MAY 8, 2019 – I once heard an historian say that a probative history can’t be written until the subject matter is at least 50 years in the past. By extension, I suppose, the historian would caution us against making any judgments about the (always) tumultuous present. If you think hard enough about those correlative propositions, you wind up in a confounding corner of inquiry.
In the first place, your view of any event or episode—past or present—is defined by your “frame of reference.” Your frame of reference, in turn, is a function of many factors—your family and upbringing, your circle of friends, your formal and informal education, your successes and failures, your personal experiences, your daily news sources, your relationship with religion, your book club books, your dispositions . . . the one that was inherited and the one that was nurtured.

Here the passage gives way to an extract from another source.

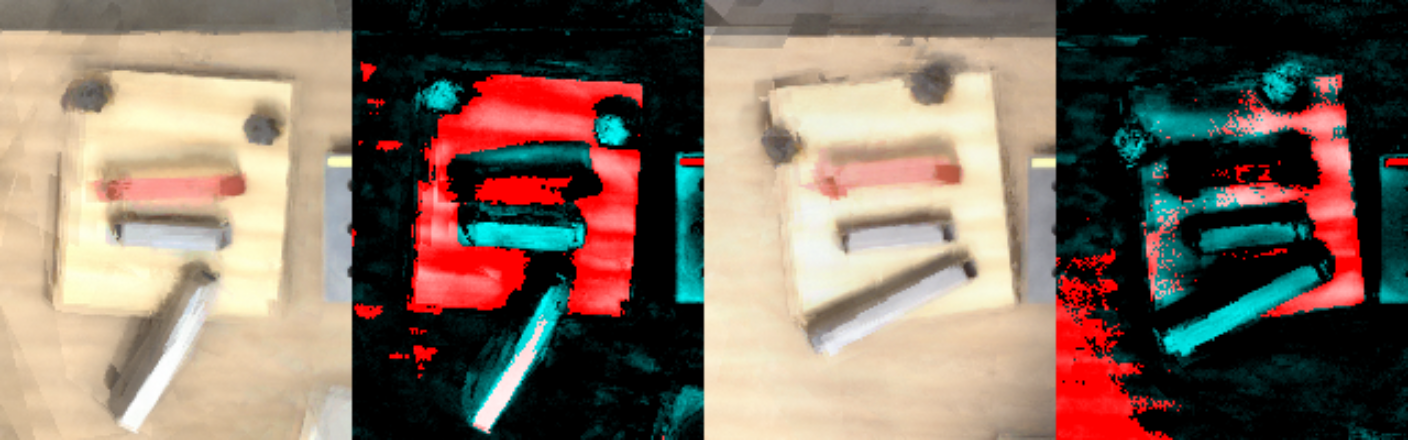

Second, your frame of reference changes as time passes. The world around you isn’t static. A practice or attitude that was once widely accepted becomes unthinkable in later times. A quality that once got you hired would now get you fired—and vice versa in the case of a prominent national figure of our day.
Actually, the latter transparent reference provides an excellent example of how the viewing frame changes. Several years ago I read Robert Caro’s 3,600-page, four-volume biography of LBJ. (The fifth volume, about the Vietnam War, has yet to be published!) The work doubles as a political history of the United States across much of the 20th century. If I were limited to a single word to describe the 36th President, it would be “Outrageous.” But that was before the 45th President took office. My frame of reference changed.
However, the foregoing example also reveals how “frame of reference” works in the other direction. My knowledge of LBJ’s “nonsense” over 50 years ago informs my view of the current version of White House “nonsense.” Specifically, LBJ’s version was coupled with competence.
Likewise, my thoughts on race relations in America today have been deeply affected by my reading about Reconstruction—or rather, its utter failure, intentionally orchestrated by some very dark and devious political forces afoot in the last decades of the 19th century. But wait a second! My judgment of the “dark and devious political forces” of yesteryear is formed by a 2018 frame of reference, which is influenced, in turn, by my study of history, and so on in a feedback loop.
Ah, the feedback loop! It hovers everywhere, particularly over revisionist histories and bronzed Civil War generals wearing pigeon poop laced with histoplasmosis.
When I think about “frame of reference,” I often wonder what future generations (or even we ourselves!) will think of us. What will they think, when peering through their frame of reference—a double abyss of ecological disaster and health care hell—they learn that we drove gas guzzlers to McDonald’s—McDonald’s!—where like pigs, we gorged on beef and fries?